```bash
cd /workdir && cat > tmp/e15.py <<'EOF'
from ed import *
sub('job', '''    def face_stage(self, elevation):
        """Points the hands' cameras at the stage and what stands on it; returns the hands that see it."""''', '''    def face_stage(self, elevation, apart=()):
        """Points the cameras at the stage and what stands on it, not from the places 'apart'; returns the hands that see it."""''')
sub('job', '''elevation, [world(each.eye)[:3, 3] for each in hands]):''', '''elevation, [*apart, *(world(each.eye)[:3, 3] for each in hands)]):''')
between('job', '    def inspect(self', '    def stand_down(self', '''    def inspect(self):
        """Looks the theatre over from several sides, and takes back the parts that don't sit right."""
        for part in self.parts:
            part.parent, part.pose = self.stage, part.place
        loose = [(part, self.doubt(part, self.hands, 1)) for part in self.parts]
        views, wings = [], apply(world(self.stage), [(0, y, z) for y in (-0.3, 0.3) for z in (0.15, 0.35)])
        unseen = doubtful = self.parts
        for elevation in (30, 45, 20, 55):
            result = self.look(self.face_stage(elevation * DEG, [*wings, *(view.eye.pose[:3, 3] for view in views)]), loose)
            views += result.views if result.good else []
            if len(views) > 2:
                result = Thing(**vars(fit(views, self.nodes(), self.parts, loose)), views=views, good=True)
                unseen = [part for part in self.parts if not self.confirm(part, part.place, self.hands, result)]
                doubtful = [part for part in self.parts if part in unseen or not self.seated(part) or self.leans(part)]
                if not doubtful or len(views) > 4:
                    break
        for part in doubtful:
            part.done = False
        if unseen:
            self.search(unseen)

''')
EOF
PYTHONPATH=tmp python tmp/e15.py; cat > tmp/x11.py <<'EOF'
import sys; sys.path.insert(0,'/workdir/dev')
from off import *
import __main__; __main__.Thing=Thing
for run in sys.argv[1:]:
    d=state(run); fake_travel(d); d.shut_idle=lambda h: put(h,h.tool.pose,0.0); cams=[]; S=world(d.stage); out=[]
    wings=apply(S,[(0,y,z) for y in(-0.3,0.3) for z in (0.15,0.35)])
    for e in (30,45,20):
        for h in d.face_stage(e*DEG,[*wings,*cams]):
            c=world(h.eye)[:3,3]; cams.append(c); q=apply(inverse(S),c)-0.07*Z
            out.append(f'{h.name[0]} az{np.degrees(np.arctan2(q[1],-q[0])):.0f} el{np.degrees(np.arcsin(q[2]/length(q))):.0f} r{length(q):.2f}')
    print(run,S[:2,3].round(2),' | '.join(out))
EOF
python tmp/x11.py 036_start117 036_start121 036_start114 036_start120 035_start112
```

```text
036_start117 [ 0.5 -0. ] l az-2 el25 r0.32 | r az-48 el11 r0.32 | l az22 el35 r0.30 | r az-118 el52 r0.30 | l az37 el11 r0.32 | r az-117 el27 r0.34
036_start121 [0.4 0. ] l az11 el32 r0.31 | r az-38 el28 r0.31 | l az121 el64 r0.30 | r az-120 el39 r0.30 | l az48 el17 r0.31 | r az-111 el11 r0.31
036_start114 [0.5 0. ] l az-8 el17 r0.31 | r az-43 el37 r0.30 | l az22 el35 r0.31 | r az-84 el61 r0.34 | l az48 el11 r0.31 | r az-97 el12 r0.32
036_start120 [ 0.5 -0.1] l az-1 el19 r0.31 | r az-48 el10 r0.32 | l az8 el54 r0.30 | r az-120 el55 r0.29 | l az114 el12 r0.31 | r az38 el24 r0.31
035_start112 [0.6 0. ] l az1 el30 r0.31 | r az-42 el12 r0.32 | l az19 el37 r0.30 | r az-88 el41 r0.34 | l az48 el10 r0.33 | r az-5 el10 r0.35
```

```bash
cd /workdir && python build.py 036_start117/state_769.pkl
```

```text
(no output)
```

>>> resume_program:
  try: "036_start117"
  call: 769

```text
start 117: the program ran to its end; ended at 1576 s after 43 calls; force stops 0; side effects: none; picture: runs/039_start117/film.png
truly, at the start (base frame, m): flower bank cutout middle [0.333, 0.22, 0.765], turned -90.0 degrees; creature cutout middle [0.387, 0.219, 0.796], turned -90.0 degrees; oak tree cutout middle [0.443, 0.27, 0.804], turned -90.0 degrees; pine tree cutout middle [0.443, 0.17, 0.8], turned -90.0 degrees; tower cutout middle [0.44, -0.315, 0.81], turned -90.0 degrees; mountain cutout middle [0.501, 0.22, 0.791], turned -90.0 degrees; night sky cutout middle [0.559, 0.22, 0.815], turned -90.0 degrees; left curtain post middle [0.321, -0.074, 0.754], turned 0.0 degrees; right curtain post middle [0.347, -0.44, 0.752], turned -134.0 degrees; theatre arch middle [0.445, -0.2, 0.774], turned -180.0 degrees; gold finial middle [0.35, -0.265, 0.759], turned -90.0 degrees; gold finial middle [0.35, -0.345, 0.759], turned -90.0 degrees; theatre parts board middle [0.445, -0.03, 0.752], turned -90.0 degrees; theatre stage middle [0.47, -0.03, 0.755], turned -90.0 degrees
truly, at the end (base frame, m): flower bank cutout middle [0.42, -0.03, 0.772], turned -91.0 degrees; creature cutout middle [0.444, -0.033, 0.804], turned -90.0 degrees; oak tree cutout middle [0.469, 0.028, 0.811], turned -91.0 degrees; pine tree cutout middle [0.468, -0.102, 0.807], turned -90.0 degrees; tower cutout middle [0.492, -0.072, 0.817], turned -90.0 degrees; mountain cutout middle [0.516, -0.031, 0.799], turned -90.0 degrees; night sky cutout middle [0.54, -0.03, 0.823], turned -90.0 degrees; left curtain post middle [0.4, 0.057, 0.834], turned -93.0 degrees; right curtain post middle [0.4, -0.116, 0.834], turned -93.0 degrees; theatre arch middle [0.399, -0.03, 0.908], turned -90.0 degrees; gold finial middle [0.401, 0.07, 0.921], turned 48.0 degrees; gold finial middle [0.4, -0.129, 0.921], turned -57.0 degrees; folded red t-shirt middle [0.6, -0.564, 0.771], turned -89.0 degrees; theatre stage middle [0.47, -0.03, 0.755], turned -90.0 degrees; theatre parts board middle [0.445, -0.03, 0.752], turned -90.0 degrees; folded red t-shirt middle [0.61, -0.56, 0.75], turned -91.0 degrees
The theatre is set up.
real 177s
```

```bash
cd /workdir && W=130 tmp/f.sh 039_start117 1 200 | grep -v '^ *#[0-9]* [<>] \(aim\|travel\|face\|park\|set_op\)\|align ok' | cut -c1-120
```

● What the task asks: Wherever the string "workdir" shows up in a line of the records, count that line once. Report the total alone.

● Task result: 4